Sort an array which is sorted in a different way

Question

I have an array of tuples of type (int, char). It is sorted in lexicographical order:

[(0, 'a'), (0, 'b'), (0, 'c'), (1, 'a'), (1, 'b'), (1, 'c') ...]

I need to sort it by second element first and then by first element:

[(0, 'a'), (1, 'a'), ..., (0, 'b'), (1, 'b'), ..., (0, 'c'), (1, 'c'), ...]

What sorting algorithm fit this case the best?

Answer 1

Asymptotically it doesn't make a difference whether you have it sorted in a different manner or not at all. Hence, if you don't care about constant factors, you can use any sorting algorithm you like. The important thing for this task is not so much which algorithm you use, but rather how to apply it. So for the sake of the example (in C++, other langs will provide something similar I guess) we will just use sort() as provided in <algorithm>

To make it very explicit:

//the tuple
struct intChar{
    int i;
    char c;
};

//define how our struct evaluates under '<'
bool operator<(const intChar &lhs, const intChar &rhs){
    if(lhs.c == rhs.c){
        return lhs.i < rhs.i;
    }
    return lhs.c < rhs.c;
}

Here we say we only want to sort according to the int, if the characters are the same. Else sort by char.

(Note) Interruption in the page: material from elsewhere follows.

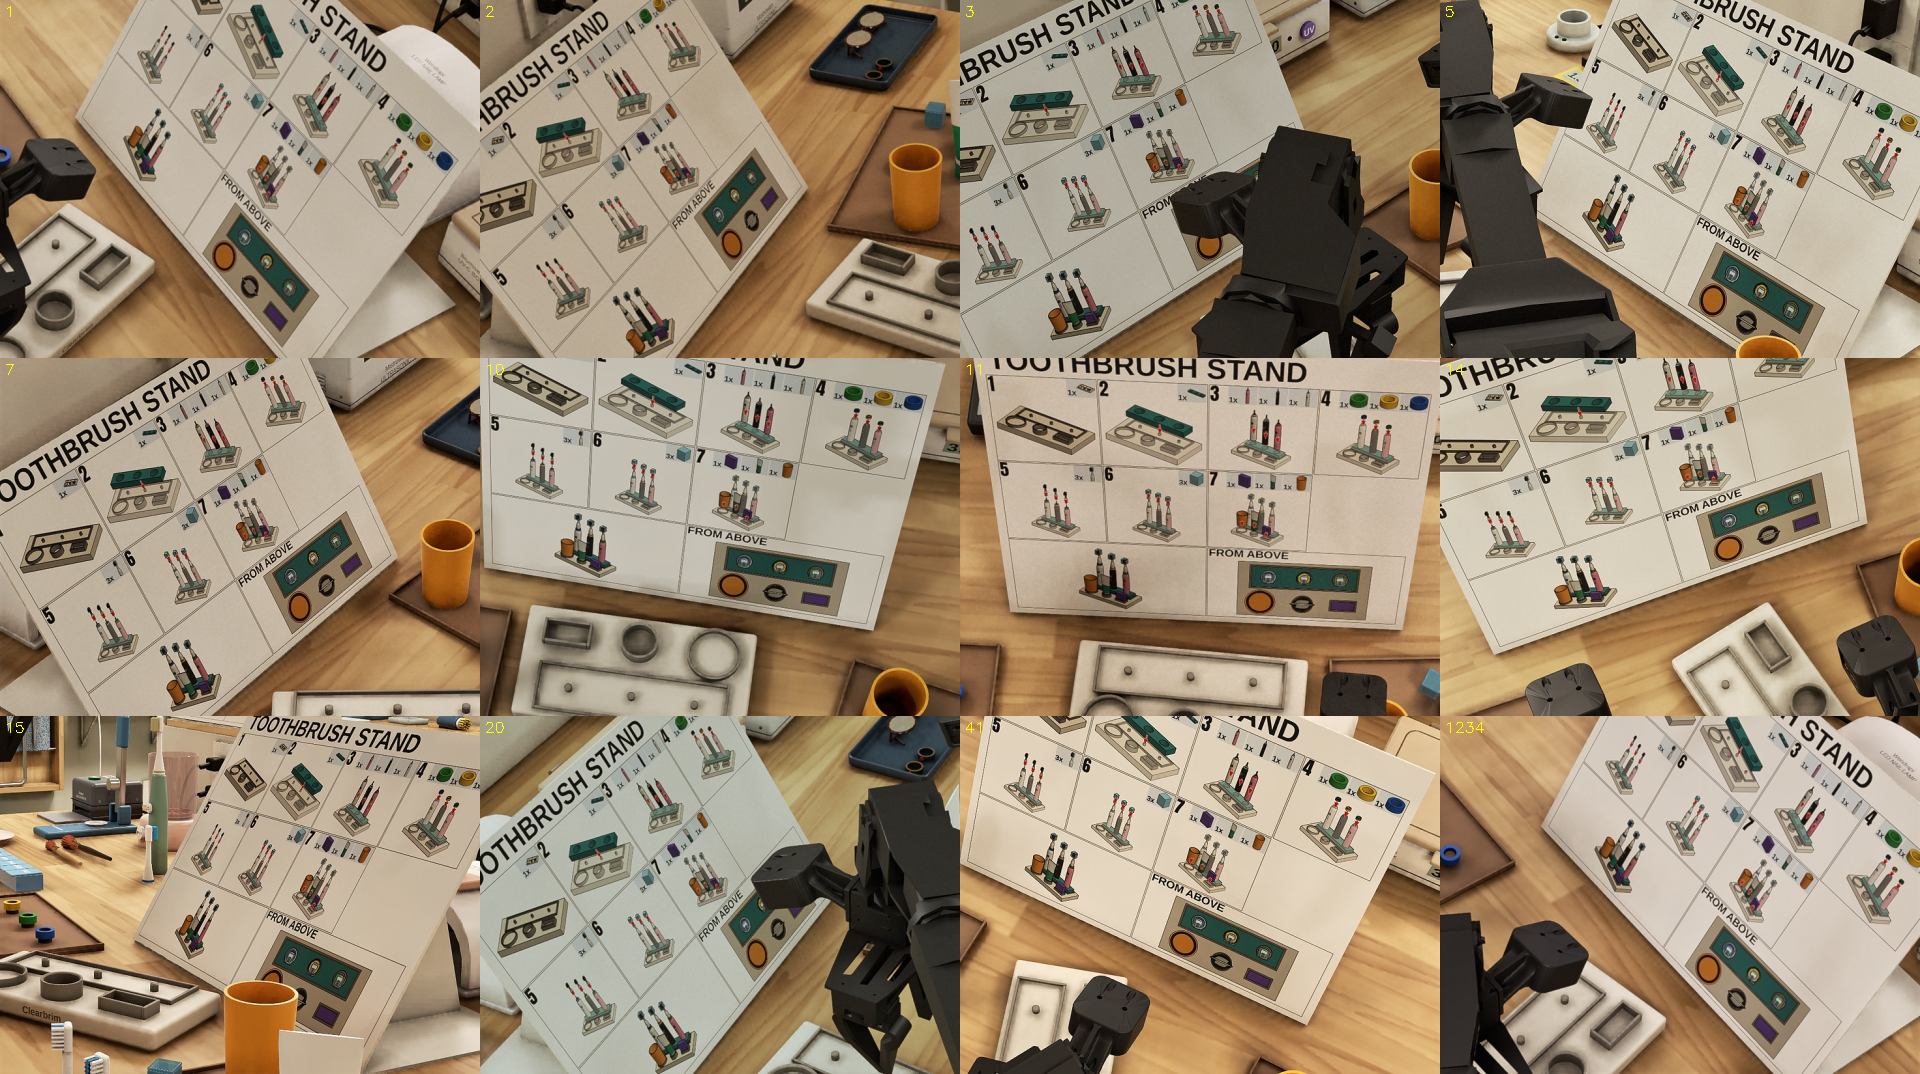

Then you can just use the regular sorting algorithm: http://www.cplusplus.com/reference/algorithm/sort/ i.e:

#include <algorithm>

vector<intChar> toSort;

/*... fill vector ...*/
sort(toSort.begin(), toSort.end());

Note: you could actually define other comparisons and pass the comparison-method to be used to the sort method. Here we just overloaded <.

Now, if you care about performance and want to squeeze the last bit out then, as suggested in the other solution, you should just use a stable-sort on your second entry. However, the benefit of the above solution is that it will also work for a completely unordered array. If you don't need the general solution and want to drop that overhead and profit from the information you got about your input you can just remove the part:

if(lhs.c == rhs.c){
    return lhs.i < rhs.i;
}

And then use stable_sort() instead of sort(). This will save you a constant factor, which as I said in the very beginning does not make any difference for the asymptotic runtime which is O(n*log(n)) in any case.

Answer 2

A simple method would be:

1. create a collection where you put the tuple-elements colled together, but "reversed": {1,'a'} => "a1" (depending on the case you may need to allow for suitable spaces and/or zeros inserted, for example {1,'a'} => "a01" if the chars are always single but the numbers may have two digits).

2. Sort

3. Unpack again.

The pack/unpack steps are O(n), the sorting is the step that determines performance: O(nLogn)

Answer 3

Short answer: Just stable-sort it by your second element and you're done.

Longer answer:
Use a stable sorting algorithm and first sort by your first element and then by your second element.

A stable sorting guarantees that equal elements remain in the same order.

However if your input is already sorted by your first element then you do not have to sort it again. Just stable-sort it by your second element and you're done.

Most famous stable sorting alg is most probably MergeSort.